L'arrivée de 200 gardes mobiles, à 3h00 du matin, pour réquisitionner illégalement les salariés grévistes de la raffinerie de Grandpuits, par le préfet de Seine-et-Marne, n'a pu s'organiser qu'avec l'accord du président du groupe M. Christophe de Margerie.
La CGT le tient pour principal responsable de la violente charge policière contre nos camarades de Grandpuits (3 blessés). Une fois n'est pas coutume : c'était le même corps de gendarmerie présent, à l'intérieur de la tour TOTAL, le 8 mars dernier, et qui a réprimé nos camarades de Flandres.

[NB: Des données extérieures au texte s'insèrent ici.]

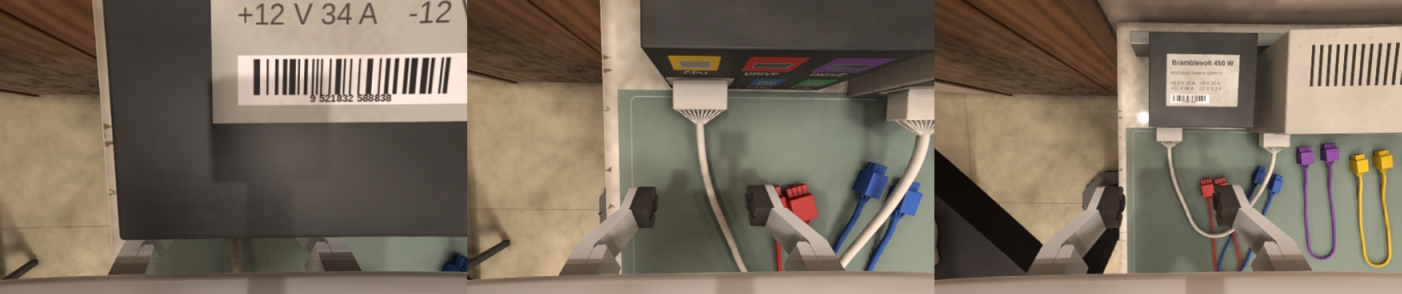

La réforme des retraites, comme celle de l'assurance-maladie, ne repose que sur des choix politiques, et du type de société que l'on veut construire. La question de fond pour la CGT, c'est bien la question du financement de la protection sociale dans son ensemble.
Que ce soit sur l'emploi à travers le développement industriel, ou sur les politiques de rémunération, Total, comme l'ensemble du patronat, est entièrement responsable du déficit actuel des régimes de retraite et de sécurité sociale : « casse industrielle, restructurations, réductions d'effectifs, stock-options, actions gratuites, intéressement-participation, abondements divers et variés versés au détriment des salaires, heures supplémentaires défiscalisées et désocialisées, etc.
« Notre modèle social n'est financé que par l'emploi et les salaires »
Contrairement à ce que certains colportent, aucune heure de grève ne sera payée par Total et la CGT, et les salariés en grève en font un point d'honneur. La solidarité financière, syndicale, citoyenne et même européenne qui continue de s'exprimer dans ce mouvement est
exceptionnelle. Cette solidarité porte un formidable espoir de construire une société plus juste plus humaine et fraternelle par la satisfaction des revendications.
Jour et nuit sur les piquets de grève, dans l'ensemble de nos sites, des hommes et des femmes, de tous horizons, du public et du privé, sont venus apporter cafés, repas, collectes, messages de soutien ou tout simplement de la chaleur humaine. Certains n'hésitant pas à passer la nuit avec nous. Au nom des salariés en grève : qu'ils en soient remerciés.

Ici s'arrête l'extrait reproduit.